Furthermore, deep-ocean δ13CDIC is now, on an orbital timescale, also in better agreement with the data (Fig. 7d), the r2 of a linear regression between simulated deep Indo-Pacific δ13CDIC, and the reconstructed deep Pacific rises from 0.49 for scenario SEi to 0.77 and above for the scenarios forced by atmospheric carbon records (Fig. S5), although the rise in mean ocean δ13CDIC during T1 has now been increased to 0.59 ‰. Considering a CIE of -2.6×10-3 ‰ per µmol kg−1 of [CO32-] disturbance for epibenthic foraminifera (Schmittner et al.2017), simulated variations in deep-ocean [CO32-] of +20µmol kg−1 (Köhler and Munhoven2020) would translate to a comparably small reduction in deep Pacific benthic δ13C of up to 0.05‰. While the timing of changes in deep-ocean [CO32-] with highest values during the deglaciation is crucial to assess how such a benthic CIE would reduce the existing data–model mismatch, a more thorough assessment of the benthic CIE would require the comprehensive compilation of benthic δ13C time series in different ocean basins, which is beyond the scope of this study. Note that the approximated amplitude of this benthic CIE is close to the measurement error of benthic δ13C.
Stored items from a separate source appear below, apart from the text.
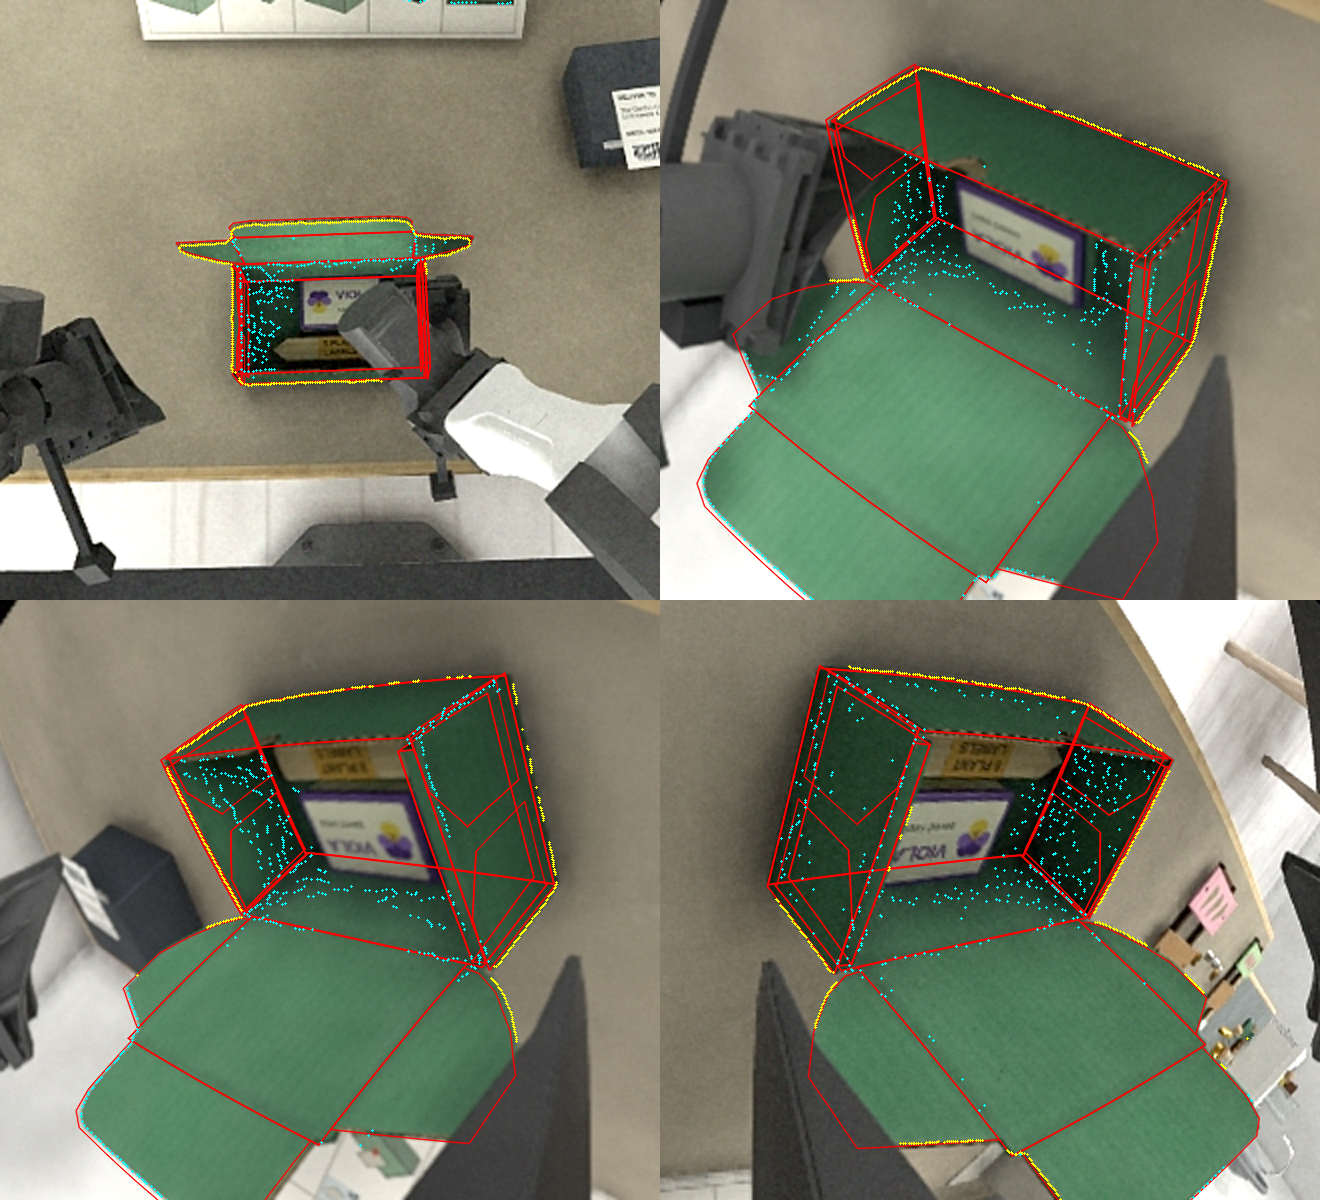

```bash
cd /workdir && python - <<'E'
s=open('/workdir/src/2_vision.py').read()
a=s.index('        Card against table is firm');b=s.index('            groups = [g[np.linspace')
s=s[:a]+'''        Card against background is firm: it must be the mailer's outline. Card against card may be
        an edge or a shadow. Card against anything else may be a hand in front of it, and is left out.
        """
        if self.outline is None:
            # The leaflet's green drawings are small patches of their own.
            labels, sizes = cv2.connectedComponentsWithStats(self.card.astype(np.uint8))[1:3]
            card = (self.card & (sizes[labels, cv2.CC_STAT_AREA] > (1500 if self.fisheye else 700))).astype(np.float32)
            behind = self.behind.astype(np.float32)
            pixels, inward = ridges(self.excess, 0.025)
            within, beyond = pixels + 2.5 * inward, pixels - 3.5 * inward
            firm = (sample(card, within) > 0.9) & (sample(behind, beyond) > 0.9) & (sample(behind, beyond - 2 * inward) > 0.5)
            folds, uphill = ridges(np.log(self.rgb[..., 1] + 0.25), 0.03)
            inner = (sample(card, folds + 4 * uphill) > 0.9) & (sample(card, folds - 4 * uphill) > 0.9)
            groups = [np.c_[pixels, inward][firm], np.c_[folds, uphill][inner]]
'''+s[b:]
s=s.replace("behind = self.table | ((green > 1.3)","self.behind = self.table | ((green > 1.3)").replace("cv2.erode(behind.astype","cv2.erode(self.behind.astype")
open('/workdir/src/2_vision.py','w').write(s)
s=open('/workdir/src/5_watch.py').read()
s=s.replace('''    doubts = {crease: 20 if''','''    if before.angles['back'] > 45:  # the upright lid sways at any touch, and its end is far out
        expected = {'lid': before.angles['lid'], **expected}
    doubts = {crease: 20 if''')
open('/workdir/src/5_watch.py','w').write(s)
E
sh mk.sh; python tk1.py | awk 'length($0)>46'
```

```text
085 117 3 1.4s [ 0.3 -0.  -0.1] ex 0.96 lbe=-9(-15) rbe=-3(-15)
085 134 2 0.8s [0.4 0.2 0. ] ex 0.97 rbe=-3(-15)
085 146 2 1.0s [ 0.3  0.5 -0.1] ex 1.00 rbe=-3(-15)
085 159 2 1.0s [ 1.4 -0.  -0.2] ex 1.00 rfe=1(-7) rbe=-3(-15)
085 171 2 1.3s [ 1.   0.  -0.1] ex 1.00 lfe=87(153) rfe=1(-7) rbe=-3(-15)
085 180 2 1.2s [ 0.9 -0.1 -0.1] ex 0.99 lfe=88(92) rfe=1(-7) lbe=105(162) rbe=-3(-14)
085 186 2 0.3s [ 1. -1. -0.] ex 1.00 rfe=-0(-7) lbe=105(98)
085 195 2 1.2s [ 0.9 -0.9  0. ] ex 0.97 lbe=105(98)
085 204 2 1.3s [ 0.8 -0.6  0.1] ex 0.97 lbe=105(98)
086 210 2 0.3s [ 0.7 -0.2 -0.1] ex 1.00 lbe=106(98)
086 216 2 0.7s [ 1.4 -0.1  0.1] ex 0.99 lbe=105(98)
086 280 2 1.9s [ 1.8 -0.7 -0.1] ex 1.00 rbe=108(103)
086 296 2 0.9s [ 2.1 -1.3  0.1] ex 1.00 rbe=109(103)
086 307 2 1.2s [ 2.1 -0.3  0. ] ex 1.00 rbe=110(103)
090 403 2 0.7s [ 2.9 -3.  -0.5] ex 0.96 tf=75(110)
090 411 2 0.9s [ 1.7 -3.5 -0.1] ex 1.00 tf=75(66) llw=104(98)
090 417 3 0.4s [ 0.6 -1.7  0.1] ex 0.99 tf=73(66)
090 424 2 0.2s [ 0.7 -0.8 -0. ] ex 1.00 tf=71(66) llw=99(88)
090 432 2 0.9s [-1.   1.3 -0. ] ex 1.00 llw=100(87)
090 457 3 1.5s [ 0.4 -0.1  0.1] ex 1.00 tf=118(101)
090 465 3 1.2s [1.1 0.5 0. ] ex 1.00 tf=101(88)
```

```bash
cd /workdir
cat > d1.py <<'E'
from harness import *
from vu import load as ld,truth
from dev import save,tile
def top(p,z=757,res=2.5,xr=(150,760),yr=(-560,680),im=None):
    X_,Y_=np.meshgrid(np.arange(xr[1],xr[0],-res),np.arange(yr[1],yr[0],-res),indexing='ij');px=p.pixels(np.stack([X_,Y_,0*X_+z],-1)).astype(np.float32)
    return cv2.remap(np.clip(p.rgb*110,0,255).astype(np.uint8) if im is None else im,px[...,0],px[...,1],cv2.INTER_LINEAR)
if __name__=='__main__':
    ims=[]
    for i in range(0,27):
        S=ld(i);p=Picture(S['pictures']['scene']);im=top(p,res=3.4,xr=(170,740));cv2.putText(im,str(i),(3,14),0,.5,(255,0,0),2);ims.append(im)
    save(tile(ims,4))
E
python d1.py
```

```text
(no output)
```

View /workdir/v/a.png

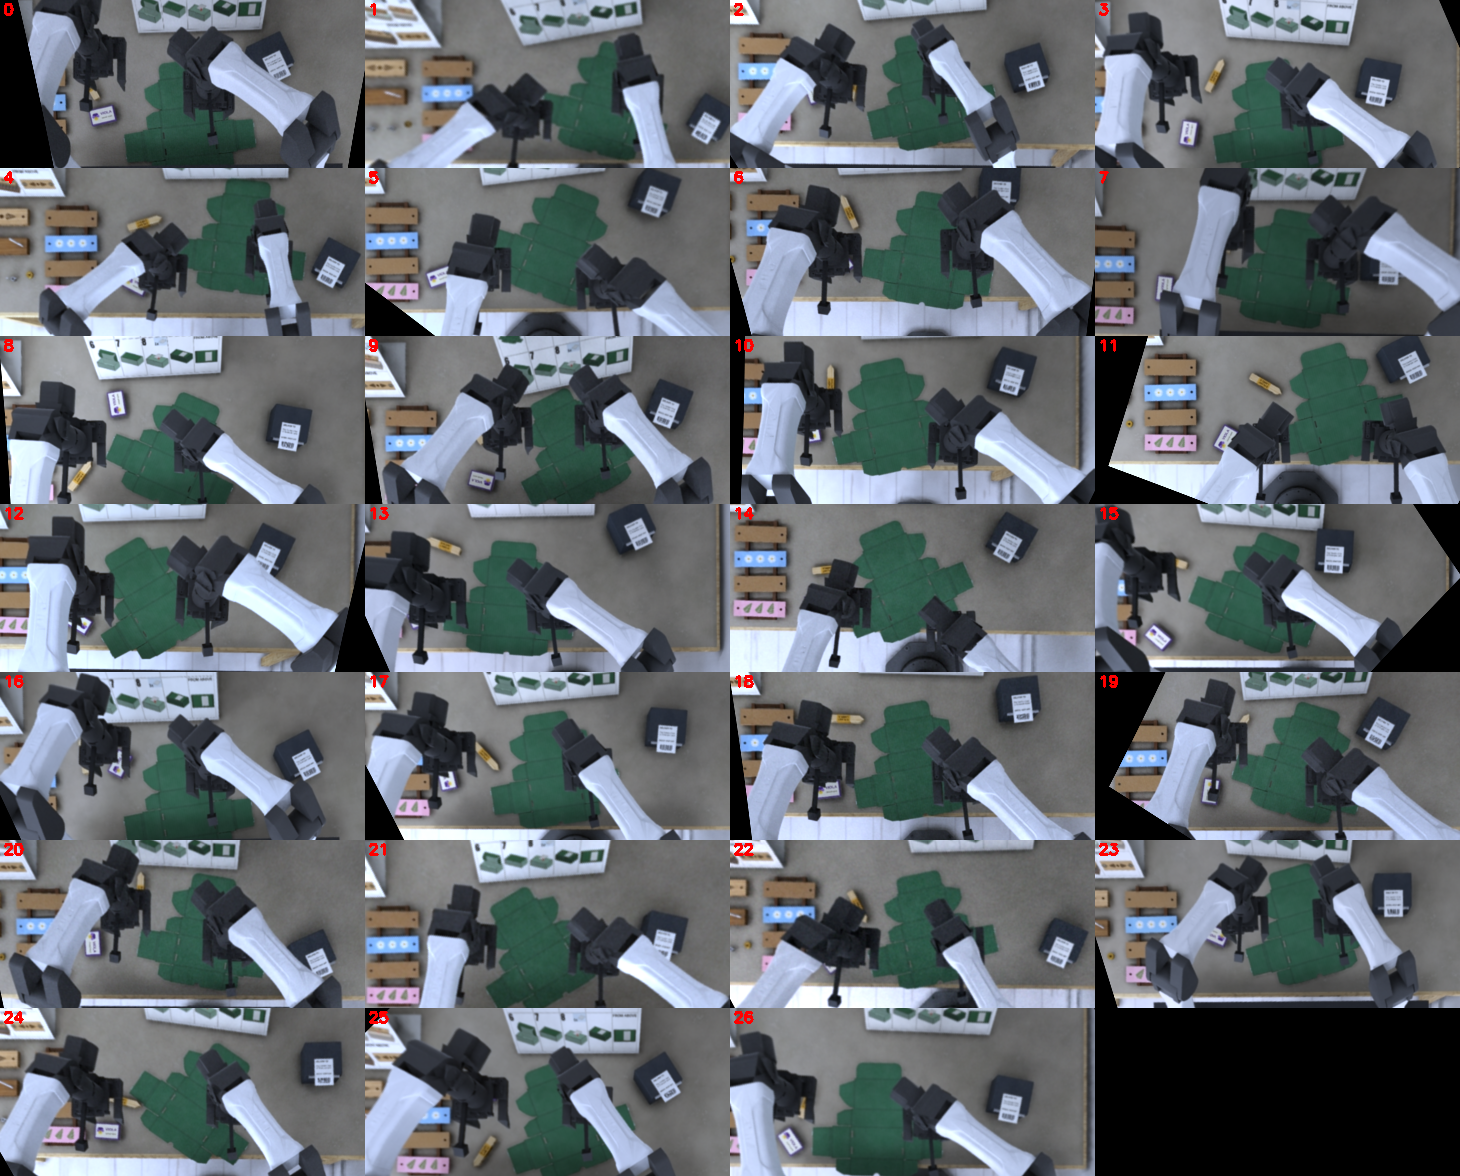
3.3 The importance of the carbonate ion effect for wider tropical surface-ocean δ13C

Although the initial analysis of our results when forced with atmospheric records already suggests only a minor, if any, role for the CIE in the interpretation of stacked mono-specific δ13C on orbital timescales, in the following section we make a more quantitative assessment. The CIE has not yet been implemented in the 13C cycle of the model, but it is only investigated here in post-processing. The carbonate ion concentration of either global mean surface waters or wider tropical mean surface waters in our simulations is tightly anti-correlated with atmospheric CO2 (r2≥0.93; Fig. S6), which is a consequence of the marine carbonate system (Zeebe and Wolf-Gladrow2001). Both scenarios C1 and C1CO2 lead to rather similar results here, which suggests that the CO2 forcing in scenario C1CO2 and its violation of mass conservation are perturbing the carbon cycle only slightly. To stay as closely as possible to the reconstructions, we nevertheless continue in the following section by using results from scenario C1CO2, but results differ only slightly when based in scenario C1; thus our conclusions are independent from this choice.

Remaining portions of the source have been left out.